What are the offences and how are they committed?

For legislation which is concerned with the lawful act doing business, there is a surprisingly large number of criminal offences set out in the Act; in fact, there are nearly 100 sections of the Act which create separate offences, the majority of which can be committed not only by the company itself but also by its directors and officers.

The offences can range from those which are on any analysis serious (fraudulent trading (section 993(1)) to those which cover administrative oversights (failure to send auditor’s notice of resignation to registrar (section 517(2)) to those which appear at first sight to be exceedingly trivial (failure to provide a person inspecting the register of members with details of any alterations not yet noted (section 120(3)).
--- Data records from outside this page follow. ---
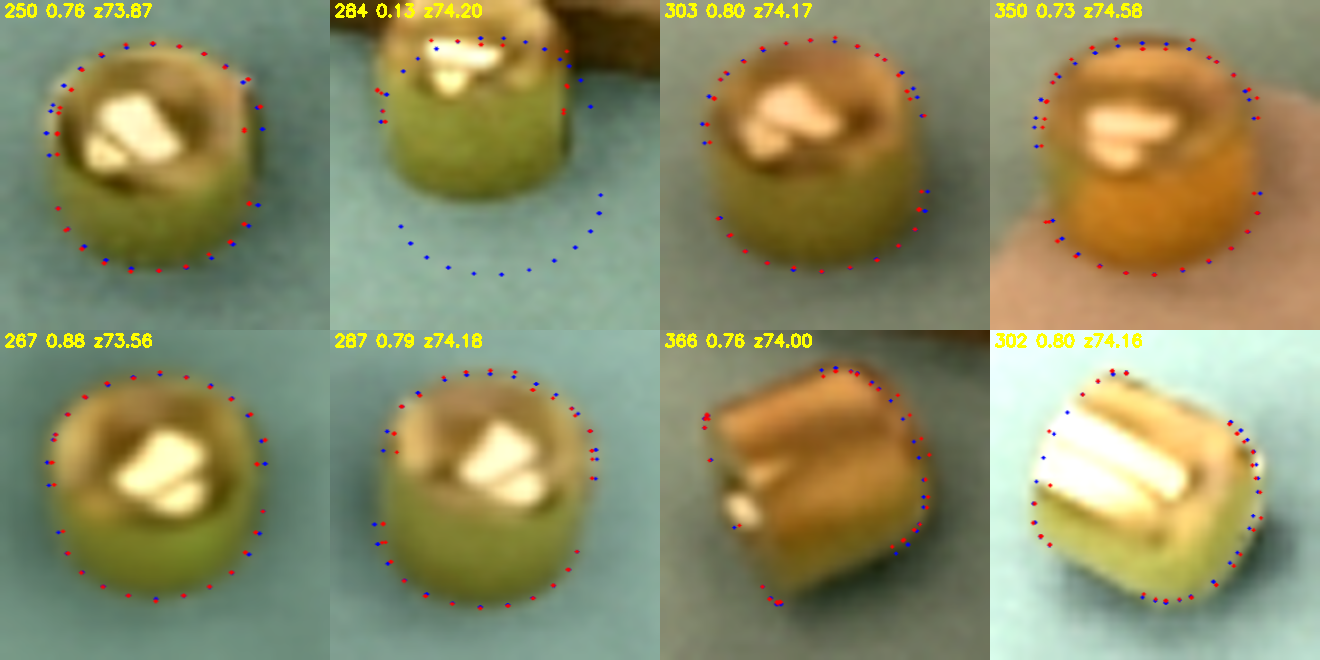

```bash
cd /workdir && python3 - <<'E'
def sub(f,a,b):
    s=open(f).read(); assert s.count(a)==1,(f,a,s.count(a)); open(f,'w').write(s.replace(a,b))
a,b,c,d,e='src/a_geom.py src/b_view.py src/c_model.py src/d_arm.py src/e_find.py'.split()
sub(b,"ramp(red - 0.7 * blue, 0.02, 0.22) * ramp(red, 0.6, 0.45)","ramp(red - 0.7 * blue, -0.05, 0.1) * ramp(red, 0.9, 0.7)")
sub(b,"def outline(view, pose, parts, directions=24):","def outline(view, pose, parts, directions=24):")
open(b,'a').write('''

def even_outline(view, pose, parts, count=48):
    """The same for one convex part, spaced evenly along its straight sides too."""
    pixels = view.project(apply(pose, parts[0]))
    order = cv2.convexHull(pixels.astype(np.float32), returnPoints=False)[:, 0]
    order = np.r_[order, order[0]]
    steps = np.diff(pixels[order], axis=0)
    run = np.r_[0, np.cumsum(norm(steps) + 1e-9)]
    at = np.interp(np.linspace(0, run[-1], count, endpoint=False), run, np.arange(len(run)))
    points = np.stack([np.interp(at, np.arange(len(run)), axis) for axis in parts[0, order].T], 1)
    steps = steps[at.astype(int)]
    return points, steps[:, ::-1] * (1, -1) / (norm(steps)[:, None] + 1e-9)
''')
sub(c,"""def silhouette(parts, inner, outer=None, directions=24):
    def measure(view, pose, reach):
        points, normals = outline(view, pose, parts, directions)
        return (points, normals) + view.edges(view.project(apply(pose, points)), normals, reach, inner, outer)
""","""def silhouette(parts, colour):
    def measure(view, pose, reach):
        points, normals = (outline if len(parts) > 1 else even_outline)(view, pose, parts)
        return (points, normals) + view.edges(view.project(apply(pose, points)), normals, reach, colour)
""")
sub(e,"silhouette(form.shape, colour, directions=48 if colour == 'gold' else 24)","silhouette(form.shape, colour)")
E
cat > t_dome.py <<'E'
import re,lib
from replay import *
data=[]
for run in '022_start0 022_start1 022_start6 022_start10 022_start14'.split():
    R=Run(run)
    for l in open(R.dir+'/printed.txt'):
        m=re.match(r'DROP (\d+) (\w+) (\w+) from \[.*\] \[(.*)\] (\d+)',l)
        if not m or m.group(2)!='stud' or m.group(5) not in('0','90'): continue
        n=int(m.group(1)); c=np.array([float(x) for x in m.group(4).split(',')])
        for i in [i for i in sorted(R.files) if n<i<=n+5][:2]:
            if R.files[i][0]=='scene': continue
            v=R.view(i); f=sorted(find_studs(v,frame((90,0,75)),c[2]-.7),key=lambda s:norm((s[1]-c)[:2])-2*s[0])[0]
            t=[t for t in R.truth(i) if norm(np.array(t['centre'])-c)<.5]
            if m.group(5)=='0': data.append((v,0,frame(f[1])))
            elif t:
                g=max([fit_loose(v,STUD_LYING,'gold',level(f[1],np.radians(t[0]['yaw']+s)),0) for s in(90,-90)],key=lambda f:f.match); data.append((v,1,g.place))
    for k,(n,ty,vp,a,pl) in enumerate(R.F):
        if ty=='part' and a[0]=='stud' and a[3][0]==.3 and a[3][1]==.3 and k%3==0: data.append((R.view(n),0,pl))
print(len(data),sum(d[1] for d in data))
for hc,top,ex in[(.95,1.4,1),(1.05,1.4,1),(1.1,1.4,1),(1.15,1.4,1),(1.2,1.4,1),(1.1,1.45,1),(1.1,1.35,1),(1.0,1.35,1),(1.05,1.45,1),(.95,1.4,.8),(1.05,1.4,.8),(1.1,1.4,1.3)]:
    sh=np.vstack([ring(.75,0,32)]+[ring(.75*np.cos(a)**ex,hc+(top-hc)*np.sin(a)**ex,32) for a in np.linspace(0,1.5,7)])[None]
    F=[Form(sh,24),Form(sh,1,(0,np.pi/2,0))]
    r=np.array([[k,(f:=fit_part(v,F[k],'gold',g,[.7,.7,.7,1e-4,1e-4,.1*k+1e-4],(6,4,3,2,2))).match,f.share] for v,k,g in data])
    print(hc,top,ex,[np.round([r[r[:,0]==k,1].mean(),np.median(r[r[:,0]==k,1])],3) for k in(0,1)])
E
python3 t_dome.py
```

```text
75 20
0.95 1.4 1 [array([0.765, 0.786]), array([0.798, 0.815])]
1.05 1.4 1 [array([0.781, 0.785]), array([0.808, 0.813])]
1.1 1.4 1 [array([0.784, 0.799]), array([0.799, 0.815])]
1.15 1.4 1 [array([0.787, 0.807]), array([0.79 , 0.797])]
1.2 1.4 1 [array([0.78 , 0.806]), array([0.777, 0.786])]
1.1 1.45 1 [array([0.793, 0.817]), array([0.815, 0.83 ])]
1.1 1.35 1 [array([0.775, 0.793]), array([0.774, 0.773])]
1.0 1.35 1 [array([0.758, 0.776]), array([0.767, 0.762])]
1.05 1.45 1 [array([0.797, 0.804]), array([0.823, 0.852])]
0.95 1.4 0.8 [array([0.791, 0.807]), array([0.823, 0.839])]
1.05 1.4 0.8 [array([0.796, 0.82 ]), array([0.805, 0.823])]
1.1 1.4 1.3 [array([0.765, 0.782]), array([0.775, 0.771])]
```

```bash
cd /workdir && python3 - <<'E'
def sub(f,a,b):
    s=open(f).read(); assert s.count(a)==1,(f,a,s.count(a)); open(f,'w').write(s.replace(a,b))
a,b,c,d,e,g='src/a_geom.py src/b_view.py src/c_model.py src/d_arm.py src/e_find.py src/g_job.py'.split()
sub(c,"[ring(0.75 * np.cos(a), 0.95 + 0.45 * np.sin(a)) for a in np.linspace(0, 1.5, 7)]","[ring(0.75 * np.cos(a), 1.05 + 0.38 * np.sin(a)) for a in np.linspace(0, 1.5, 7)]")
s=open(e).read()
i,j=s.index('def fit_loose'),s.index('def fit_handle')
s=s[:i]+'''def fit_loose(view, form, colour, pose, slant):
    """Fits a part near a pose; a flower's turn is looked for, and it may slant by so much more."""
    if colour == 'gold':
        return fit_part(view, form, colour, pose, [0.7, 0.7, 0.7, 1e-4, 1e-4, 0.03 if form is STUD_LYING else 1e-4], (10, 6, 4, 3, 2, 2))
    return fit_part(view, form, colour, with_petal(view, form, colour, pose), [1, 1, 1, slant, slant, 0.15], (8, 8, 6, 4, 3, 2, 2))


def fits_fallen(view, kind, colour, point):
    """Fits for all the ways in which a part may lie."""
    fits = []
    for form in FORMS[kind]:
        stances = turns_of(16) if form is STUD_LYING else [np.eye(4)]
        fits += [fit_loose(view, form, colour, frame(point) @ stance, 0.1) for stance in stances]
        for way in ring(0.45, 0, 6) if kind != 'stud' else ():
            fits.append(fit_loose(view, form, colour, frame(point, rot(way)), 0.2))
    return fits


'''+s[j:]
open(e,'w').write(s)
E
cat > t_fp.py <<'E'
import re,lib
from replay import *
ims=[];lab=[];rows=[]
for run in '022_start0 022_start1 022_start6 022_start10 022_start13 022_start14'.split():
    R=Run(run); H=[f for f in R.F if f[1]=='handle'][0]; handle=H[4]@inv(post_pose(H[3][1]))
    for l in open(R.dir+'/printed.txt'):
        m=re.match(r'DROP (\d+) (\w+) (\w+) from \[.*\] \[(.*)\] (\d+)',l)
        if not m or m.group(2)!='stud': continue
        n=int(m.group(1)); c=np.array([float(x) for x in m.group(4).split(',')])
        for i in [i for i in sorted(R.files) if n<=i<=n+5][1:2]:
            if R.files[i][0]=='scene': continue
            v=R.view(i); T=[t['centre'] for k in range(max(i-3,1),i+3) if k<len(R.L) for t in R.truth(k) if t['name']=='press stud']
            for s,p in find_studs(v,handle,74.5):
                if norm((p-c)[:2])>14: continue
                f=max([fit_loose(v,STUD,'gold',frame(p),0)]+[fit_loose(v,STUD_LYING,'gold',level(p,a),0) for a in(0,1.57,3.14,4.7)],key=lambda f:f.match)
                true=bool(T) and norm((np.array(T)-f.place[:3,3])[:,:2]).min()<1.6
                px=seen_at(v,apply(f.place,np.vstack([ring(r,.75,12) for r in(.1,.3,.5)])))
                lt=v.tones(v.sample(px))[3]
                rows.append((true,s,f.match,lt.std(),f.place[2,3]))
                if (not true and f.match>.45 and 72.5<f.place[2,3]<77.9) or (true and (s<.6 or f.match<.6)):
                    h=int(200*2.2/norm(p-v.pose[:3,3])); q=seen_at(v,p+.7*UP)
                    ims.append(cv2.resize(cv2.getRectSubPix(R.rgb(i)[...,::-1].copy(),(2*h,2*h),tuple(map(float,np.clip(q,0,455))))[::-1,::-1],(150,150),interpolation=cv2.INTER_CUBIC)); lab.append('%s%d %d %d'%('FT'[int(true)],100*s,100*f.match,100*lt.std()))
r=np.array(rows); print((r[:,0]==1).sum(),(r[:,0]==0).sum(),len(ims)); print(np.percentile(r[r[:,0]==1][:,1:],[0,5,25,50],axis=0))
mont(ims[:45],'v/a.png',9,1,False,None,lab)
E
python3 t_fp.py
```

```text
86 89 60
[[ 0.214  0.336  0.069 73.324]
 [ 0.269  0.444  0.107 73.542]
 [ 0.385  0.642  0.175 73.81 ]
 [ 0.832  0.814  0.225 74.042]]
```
The sheer volume of the offences makes it difficult to keep track of them and means that, practically speaking, the risk of an offence being committed in any given company is significant.

It is important to understand when an offence can be committed by a director or officer. The majority of offences apply to the company and ever officer ‘in default’. According to section 1121(3) of the Act, a director or officer is in default if he or she “authorises or permits, participates in, or fails to take all reasonable steps to prevent” the offence being committed. This is clearly a low threshold; it does not require the director or officer knowingly or intentionally to commit the offence. The reality is that directors and officers could be committing offences on a daily basis, blissfully unaware of the fact.

Further, liability may extend beyond the registered directors in relation to certain offences. For example, the provisions of section 853L in relation to the failure to file a confirmation statement expressly state that shadow directors can be guilty of the offence. A number of other sections make similar provision. A shadow director is a person whose instructions are followed by the directors of the company; it could be a shareholder, a lender or even a management consultant.

In-house lawyers who provide professional advice are unlikely to be regarded as shadow directors, but each case will be judged on its own facts, and in some cases the lines between providing advice and instructing the directors may be blurred. In-house lawyers who act as company secretaries are, of course, liable as an officer of the company.

As corporate directors are permitted under the Act, the possibility of an offence being committed extends beyond the directors and officers of the company itself. If a company has committed an offence and the directors and officers of its corporate director are found to have been “in default” they too can be found to have committed an offence. The corporate veil can be raised this far.

Will action will be taken?

The reality is that only a very small number of offences committed under the Act result in any action being taken, let alone prosecution. In many cases, offences will have been committed without anybody (even the company officers in question) realising and no action will be taken by any party.   Companies House statistics show that there were 3,896,755 companies on the register as at 31 March 2017. Clearly, it would be an impossible task to monitor or investigate each and every company, and prosecutors certainly do not have the resources to do so. Action is only generally likely to follow as a result of certain triggers, mainly the involvement of third parties.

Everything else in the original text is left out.